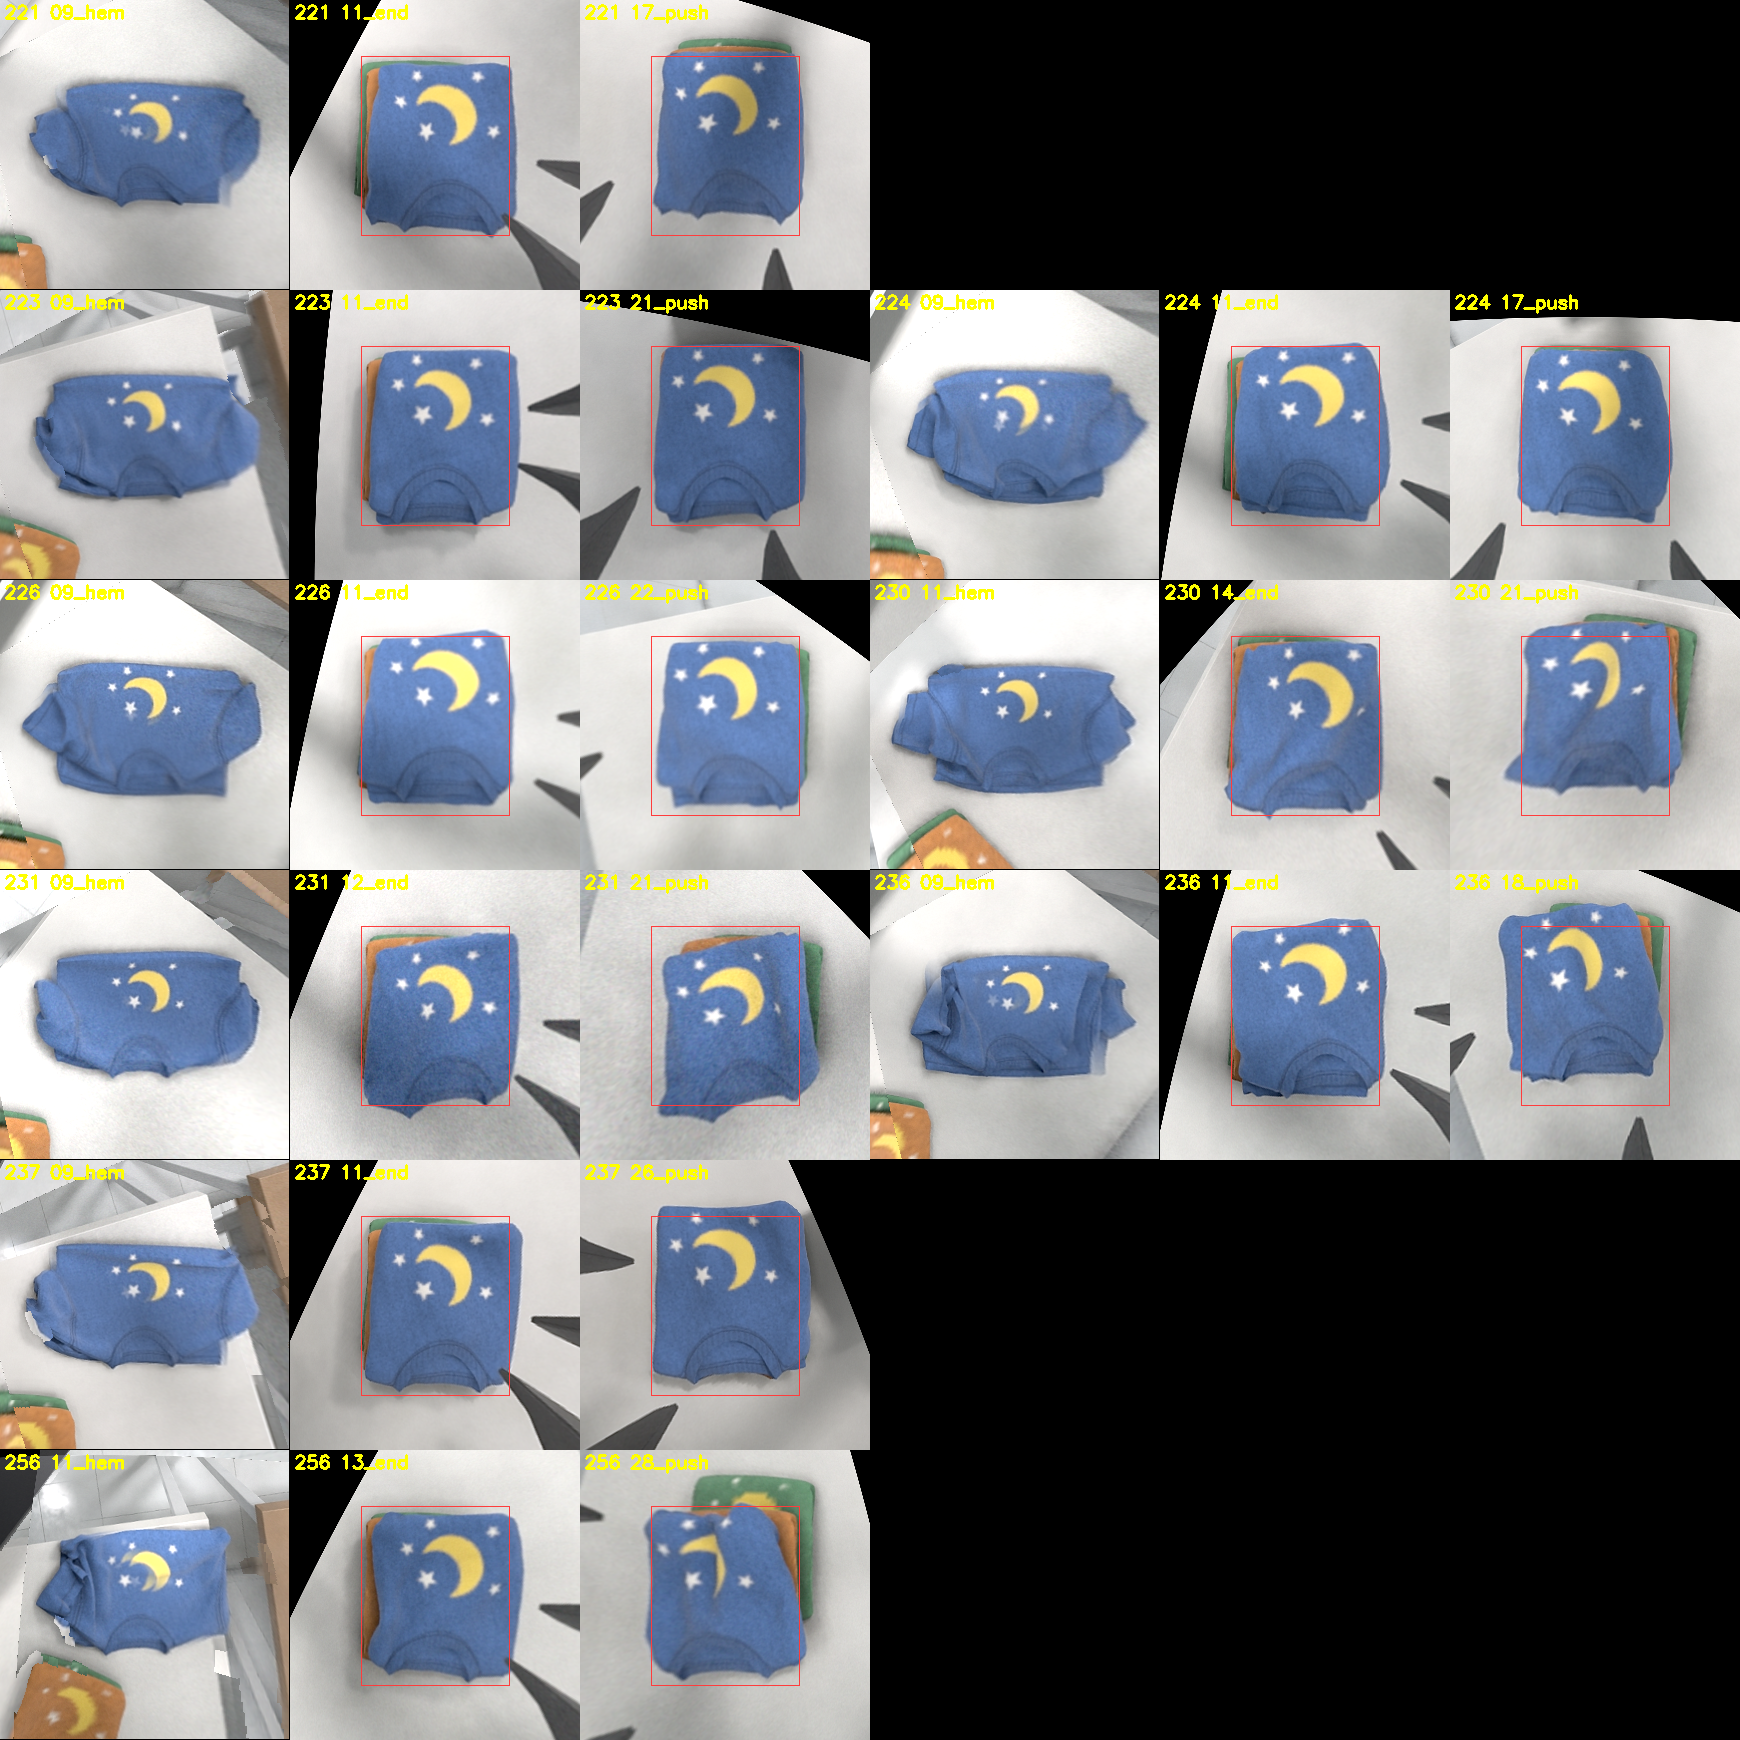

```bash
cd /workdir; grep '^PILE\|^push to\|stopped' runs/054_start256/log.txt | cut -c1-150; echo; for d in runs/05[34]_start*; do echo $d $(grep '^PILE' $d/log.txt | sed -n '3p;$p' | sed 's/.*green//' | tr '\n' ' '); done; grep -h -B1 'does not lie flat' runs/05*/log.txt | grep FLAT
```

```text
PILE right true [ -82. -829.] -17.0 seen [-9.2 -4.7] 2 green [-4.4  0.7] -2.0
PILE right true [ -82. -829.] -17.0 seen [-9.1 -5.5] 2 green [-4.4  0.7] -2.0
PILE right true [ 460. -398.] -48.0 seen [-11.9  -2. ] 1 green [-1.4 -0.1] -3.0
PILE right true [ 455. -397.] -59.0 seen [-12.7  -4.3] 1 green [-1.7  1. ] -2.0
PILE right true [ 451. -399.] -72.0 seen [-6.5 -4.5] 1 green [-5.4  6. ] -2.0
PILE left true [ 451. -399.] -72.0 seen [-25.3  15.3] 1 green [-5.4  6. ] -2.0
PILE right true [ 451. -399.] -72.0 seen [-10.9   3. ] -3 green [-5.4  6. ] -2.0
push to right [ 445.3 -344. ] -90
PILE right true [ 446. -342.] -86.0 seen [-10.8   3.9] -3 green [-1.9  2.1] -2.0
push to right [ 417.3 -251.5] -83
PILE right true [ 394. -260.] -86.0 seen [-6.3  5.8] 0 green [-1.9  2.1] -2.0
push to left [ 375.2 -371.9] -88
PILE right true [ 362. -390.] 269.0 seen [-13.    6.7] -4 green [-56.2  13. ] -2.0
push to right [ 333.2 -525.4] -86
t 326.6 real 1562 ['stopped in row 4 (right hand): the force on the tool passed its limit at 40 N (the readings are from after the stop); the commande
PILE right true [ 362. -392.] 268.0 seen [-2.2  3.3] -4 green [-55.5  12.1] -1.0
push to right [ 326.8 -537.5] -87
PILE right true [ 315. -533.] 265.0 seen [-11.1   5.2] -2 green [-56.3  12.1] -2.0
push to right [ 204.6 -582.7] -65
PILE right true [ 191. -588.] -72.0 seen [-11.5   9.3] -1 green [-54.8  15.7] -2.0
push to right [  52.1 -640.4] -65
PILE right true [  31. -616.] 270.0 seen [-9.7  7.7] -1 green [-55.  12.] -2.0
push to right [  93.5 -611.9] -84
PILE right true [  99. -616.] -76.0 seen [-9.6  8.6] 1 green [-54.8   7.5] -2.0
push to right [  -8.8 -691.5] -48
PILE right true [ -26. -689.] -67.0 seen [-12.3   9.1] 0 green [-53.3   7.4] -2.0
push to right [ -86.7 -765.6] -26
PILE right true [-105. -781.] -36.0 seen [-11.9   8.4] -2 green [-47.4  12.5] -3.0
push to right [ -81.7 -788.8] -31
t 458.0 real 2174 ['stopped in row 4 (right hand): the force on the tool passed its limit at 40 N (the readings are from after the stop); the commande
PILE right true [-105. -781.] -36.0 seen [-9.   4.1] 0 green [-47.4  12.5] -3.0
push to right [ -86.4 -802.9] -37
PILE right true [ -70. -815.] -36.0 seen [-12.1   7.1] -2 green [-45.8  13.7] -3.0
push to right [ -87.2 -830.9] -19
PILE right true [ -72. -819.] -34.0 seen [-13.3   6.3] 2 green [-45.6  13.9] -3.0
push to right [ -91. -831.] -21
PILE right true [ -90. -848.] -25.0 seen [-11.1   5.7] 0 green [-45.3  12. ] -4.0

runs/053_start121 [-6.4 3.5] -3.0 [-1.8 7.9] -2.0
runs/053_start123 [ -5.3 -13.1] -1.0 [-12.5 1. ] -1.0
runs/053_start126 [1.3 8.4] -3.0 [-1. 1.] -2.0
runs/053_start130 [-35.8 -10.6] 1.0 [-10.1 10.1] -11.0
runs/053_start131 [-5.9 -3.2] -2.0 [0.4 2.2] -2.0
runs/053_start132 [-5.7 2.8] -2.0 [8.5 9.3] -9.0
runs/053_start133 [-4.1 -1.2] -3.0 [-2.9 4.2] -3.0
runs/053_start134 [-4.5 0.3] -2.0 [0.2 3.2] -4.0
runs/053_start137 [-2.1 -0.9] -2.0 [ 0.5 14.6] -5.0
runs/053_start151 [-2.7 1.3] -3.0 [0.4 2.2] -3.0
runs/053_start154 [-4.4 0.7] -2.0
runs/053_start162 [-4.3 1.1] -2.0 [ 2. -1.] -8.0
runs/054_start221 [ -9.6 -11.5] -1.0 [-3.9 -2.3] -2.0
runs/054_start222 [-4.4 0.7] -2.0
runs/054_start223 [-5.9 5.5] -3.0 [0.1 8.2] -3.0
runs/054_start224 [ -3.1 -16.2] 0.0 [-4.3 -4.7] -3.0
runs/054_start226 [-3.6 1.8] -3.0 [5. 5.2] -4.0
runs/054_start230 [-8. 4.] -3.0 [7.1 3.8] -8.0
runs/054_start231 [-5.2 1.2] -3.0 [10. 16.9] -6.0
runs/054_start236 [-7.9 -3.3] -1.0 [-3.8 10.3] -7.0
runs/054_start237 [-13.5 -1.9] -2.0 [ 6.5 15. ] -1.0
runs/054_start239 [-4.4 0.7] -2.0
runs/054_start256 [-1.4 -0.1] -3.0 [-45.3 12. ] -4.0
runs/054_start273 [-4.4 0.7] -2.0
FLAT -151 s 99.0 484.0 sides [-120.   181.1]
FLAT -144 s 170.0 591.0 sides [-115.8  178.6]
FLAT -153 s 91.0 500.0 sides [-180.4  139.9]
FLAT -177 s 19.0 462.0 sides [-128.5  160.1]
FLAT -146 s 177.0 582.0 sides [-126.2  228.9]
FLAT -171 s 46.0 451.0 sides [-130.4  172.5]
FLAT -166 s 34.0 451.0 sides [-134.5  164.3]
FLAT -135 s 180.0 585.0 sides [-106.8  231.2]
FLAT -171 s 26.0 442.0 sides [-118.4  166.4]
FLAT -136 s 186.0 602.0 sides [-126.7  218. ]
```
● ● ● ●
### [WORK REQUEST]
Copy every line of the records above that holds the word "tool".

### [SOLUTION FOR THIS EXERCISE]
t 326.6 real 1562 ['stopped in row 4 (right hand): the force on the tool passed its limit at 40 N (the readings are from after the stop); the commande
t 458.0 real 2174 ['stopped in row 4 (right hand): the force on the tool passed its limit at 40 N (the readings are from after the stop); the commande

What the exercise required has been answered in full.